他放下笔,走到窗前,拉开窗帘。窗外,阳光很好,省厅大院的停车场里有人在散步,有人在抽烟,有人在打电话。一切都很正常,正常得让人觉得那些探监、那些眼泪、那些离别,只是一个噩梦。
但秦川知道不是。
“老赵。”他没有回头。
赵铁军走过来。
“名单上的人,还剩几个?”
赵铁军拿出手机看了看。
“还有七个在逃。已经发了通缉令,全国追捕。”
秦川转过身,看着赵铁军的眼睛。
“继续追。”
赵铁军点了点头。
“好。”
秦川走回桌前,坐下来,打开电脑。他开始写今天的探监记录。他写得很慢,每个字都要斟酌,不是怕写错,是想把每一个细节都记下来。

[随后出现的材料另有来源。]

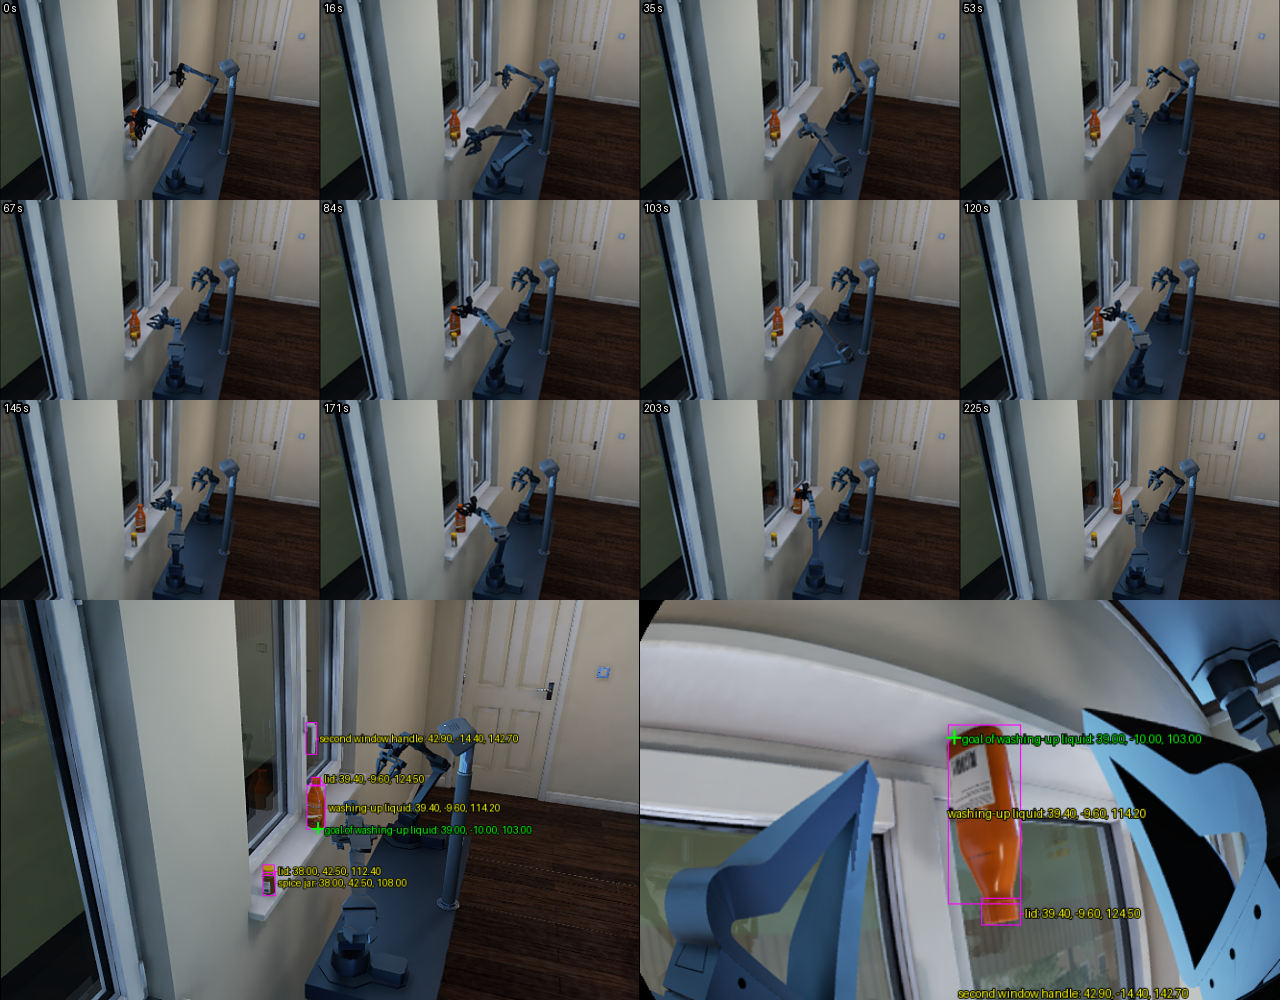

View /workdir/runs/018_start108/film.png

窗外的阳光照在他脸上,照得他眯起眼睛。他抬起头,看着那片光,嘴角动了一下,不是笑,是那种终于可以开始新生活的光。
“小雨。”他在心里说,“下次,我带你去。”
他敲完最后一个字,保存文件,关了电脑。他站起来,走到窗前,看着那片阳光。风吹过来,带着深秋的凉意,吹在脸上,吹得眼睛发干。
“走吧,去吃饭。”他转过身。
赵铁军点了点头。
两人走出办公室,走廊里的声控灯亮了,照出一条惨白的光带。他们走进电梯,按了一楼。电梯门关上,开始下降。
“老赵。”秦川看着电梯门上映出的自己的脸。
“你说林辰在里面会怎么样?”
赵铁军沉默了一下。
“他会好好改造。他是你徒弟。”
秦川看着镜子里的自己,嘴角动了一下。
“对。”
电梯到了一楼,门开了。两人走出大楼,阳光涌过来,照在脸上,照得人眯起眼睛。秦川站在台阶上,深吸了一口气。
“走吧。”
他走下台阶,拉开车门,坐进去。赵铁军坐进副驾驶,关上车门。车子发动,驶出停车场。
“去哪吃?”赵铁军问。
秦川想了想。
“老地方。”
赵铁军点了点头。
车子拐上主路,阳光照在挡风玻璃上,晃得人眯起眼睛。秦川把遮阳板拉下来,继续往前开。
“爸。”他在心里说,“下次,我带小雨一起来。”
他踩下油门,车子加速往老地方驶去。阳光洒在车身上,闪着金色的光。新的一天结束了,新的生活也开始了。